With the recent meteoric rise of the Canadian “Loonie” to above parity with the US dollar recently, Canadians are enjoying an experience that might come along just once in a lifetime.
Canadians represent one of the largest group of foreign buyers in the US,
with a particularly high percentage in Florida, Arizona, and Las Vegas.
Considering that home prices in many of these states have fallen between 35% and as much as 65%, and tack on another 20-25% in “savings” due to a strong dollar, it becomes clear pretty quickly why there is so much interest.
A recent poll determined that 1 in 5 Canadians is considering buying a US property at the moment. Cash sales are the norm, especially where you are expecting a major discount from the original peak value. That being said, buying a property in one of these areas has never been more difficult with loopholes and red tape galore.
Most professionals will advise you that its best to prepare to buy on a cash basis, and after any renovation or rehab work (if applicable) trying to refinance and pull some equity out afterward. Since most people don’t have between $100,000 and $500,000 lying around … many Canadians are taking out a home equity line of credit or one of the other types of home equity loans against their Canadian property and using those funds to buy.

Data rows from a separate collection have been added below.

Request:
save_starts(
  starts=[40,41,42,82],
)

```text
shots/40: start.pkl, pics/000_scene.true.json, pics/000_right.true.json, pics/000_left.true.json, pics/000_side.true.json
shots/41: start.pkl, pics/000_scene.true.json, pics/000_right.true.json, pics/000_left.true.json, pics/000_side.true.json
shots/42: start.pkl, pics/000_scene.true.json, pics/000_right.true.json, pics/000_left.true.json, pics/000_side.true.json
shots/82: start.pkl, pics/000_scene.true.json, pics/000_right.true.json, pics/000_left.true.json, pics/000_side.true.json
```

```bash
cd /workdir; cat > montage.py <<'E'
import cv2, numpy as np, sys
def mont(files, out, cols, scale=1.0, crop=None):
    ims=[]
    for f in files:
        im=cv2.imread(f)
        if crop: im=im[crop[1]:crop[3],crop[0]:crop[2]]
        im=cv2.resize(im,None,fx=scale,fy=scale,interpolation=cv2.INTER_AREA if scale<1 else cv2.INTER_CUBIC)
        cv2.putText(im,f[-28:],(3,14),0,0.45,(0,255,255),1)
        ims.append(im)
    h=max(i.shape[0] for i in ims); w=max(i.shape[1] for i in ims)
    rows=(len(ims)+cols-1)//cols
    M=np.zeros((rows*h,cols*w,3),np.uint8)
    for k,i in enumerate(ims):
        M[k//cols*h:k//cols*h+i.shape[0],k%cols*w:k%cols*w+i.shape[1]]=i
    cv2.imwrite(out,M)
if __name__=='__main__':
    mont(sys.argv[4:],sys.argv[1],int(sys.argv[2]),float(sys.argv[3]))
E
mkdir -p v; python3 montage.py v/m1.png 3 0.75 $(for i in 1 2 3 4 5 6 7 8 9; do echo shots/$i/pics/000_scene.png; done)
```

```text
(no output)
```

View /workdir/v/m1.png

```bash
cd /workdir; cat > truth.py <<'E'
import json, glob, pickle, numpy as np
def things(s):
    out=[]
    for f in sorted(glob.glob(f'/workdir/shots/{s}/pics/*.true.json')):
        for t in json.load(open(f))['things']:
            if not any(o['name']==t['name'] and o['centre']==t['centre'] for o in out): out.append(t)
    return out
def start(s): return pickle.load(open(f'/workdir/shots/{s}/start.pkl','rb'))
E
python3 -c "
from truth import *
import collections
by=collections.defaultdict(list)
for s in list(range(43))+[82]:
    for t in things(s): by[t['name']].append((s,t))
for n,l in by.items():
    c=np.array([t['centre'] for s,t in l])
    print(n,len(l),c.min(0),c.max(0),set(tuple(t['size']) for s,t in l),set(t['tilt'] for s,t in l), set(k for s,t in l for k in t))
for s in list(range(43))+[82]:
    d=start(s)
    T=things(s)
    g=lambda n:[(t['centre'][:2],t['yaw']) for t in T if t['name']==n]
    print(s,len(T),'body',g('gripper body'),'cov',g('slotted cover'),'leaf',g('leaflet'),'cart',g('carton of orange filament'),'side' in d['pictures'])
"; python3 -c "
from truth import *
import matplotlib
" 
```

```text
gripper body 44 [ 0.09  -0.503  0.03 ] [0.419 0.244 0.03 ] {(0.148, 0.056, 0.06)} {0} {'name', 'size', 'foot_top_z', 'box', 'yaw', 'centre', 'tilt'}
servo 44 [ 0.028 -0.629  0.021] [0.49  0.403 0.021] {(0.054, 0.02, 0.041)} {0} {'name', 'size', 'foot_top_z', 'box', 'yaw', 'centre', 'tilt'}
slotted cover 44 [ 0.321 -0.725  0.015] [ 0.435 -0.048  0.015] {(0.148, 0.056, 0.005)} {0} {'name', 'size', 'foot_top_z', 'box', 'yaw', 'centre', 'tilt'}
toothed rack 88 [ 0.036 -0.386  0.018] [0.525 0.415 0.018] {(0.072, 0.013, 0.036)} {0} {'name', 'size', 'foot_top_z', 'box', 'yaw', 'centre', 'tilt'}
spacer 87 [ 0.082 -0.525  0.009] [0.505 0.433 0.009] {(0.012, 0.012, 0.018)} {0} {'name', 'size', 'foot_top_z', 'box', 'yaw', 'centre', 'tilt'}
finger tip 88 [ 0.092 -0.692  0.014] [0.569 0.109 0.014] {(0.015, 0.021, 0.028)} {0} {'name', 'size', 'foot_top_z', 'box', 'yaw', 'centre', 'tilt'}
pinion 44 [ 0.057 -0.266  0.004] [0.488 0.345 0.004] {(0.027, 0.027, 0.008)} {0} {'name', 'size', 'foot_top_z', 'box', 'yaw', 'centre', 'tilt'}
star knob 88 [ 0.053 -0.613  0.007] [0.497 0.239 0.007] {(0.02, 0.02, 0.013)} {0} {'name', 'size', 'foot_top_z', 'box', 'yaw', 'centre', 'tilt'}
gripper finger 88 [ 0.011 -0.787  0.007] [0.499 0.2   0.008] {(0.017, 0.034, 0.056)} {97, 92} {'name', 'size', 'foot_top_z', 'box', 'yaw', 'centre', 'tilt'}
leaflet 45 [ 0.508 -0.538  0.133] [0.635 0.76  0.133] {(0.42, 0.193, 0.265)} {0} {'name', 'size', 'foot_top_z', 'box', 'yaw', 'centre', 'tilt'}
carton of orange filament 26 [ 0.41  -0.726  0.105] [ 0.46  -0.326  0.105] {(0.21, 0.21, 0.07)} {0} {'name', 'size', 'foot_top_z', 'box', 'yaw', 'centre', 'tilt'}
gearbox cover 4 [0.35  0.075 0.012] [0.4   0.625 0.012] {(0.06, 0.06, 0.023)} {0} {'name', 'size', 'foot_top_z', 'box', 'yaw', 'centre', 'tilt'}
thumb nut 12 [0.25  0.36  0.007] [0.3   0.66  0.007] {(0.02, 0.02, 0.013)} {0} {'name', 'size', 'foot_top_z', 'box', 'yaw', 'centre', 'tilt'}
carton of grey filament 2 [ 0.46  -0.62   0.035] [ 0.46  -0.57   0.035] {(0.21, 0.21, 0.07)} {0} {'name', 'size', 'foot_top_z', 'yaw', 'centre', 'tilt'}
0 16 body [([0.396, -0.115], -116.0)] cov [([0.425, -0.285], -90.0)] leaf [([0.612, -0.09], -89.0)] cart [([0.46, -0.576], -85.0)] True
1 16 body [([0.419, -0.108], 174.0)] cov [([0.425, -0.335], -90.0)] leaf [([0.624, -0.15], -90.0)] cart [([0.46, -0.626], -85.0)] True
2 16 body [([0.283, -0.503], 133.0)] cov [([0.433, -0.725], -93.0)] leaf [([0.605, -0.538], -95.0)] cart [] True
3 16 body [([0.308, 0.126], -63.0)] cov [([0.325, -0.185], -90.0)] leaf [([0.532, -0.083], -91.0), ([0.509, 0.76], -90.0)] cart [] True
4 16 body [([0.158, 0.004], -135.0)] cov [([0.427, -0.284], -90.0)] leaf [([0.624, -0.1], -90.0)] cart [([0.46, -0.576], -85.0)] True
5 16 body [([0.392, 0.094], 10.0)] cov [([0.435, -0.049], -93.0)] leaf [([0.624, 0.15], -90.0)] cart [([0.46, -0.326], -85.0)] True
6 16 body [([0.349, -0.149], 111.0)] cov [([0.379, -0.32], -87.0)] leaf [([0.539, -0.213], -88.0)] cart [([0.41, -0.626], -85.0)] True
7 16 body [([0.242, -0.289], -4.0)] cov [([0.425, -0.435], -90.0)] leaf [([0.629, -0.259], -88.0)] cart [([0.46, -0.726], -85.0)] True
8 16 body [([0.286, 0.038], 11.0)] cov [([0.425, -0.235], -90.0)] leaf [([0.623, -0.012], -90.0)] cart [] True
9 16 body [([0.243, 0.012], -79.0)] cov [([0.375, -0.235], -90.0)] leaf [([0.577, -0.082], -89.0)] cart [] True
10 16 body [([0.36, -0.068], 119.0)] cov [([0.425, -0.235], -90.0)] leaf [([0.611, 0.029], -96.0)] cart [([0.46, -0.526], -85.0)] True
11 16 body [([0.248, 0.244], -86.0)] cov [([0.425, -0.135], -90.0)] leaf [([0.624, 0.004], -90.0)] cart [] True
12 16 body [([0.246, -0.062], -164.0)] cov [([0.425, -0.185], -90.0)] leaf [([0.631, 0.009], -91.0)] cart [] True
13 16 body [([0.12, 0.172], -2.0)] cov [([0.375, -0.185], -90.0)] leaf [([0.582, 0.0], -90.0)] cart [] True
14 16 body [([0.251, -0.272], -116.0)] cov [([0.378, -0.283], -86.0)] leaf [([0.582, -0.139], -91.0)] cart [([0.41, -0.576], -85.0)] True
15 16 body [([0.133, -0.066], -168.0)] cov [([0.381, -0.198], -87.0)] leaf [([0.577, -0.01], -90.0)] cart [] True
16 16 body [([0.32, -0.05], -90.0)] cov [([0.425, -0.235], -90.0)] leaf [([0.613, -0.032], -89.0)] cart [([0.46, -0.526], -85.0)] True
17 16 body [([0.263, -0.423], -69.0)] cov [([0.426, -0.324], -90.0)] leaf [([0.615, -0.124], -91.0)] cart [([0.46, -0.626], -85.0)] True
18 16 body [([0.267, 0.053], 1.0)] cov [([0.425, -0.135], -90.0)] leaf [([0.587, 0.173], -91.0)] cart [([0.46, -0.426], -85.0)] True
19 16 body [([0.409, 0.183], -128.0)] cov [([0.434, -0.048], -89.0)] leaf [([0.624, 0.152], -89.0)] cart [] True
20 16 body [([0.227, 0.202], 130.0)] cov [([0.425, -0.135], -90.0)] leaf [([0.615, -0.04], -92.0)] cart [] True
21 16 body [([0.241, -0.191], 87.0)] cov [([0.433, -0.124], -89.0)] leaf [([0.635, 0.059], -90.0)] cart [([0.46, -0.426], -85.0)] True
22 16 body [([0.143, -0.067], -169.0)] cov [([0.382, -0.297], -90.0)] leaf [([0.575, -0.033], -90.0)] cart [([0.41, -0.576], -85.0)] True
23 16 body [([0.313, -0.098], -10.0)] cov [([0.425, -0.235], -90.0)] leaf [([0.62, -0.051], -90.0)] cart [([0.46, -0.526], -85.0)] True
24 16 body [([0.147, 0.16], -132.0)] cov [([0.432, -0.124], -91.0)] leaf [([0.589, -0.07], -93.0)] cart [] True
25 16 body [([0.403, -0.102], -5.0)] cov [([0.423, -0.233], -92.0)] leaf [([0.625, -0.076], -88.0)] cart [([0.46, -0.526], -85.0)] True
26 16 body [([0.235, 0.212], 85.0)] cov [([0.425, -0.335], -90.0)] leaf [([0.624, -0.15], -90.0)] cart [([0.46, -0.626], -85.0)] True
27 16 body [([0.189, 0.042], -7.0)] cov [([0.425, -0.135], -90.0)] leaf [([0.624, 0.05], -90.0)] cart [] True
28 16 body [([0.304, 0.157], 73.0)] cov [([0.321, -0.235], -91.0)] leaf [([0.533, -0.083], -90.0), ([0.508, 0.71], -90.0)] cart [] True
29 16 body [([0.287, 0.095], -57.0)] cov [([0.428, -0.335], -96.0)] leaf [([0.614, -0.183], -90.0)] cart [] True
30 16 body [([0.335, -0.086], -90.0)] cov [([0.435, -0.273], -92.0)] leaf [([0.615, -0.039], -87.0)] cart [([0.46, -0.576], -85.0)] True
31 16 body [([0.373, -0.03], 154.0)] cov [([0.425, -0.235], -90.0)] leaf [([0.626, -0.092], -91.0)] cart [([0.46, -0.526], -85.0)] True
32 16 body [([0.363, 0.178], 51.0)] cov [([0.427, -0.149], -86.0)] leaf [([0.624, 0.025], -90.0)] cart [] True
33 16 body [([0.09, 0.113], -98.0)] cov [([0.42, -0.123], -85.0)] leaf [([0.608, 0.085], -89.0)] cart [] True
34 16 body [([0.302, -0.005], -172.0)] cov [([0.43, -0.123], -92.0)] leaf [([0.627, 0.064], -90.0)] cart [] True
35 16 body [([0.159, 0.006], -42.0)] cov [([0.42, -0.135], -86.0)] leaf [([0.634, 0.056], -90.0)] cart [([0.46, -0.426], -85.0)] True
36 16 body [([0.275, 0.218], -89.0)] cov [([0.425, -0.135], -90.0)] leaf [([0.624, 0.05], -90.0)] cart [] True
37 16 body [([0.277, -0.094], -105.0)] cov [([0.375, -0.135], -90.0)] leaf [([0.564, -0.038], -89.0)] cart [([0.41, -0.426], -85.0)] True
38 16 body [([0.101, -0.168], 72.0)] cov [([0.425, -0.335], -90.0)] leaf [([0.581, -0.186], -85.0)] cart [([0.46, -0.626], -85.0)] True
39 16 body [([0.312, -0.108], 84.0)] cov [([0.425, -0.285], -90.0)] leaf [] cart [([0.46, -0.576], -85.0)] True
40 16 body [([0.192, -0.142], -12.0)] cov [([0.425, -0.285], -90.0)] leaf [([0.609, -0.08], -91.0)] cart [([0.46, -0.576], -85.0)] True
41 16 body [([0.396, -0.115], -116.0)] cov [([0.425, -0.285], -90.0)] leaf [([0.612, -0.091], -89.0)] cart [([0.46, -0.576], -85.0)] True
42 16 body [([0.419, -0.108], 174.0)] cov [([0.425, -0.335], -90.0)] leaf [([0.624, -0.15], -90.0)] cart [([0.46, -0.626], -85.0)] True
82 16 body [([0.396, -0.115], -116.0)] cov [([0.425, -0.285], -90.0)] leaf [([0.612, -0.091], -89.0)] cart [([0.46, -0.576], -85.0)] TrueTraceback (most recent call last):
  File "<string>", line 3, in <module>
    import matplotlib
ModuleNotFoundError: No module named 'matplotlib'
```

This isn’t the only way to finance such a purchase however.
When considering the complexities of cross-border property ownership and financing, the term “Caveat Emptor” probably never held more true. If you are considering a buying south of the border, be sure to discuss your financing requirements with a senior mortgage broker first. Only a very small segment of the mortgage or banking community really has any true expertise or connections to help facilitate such a deal.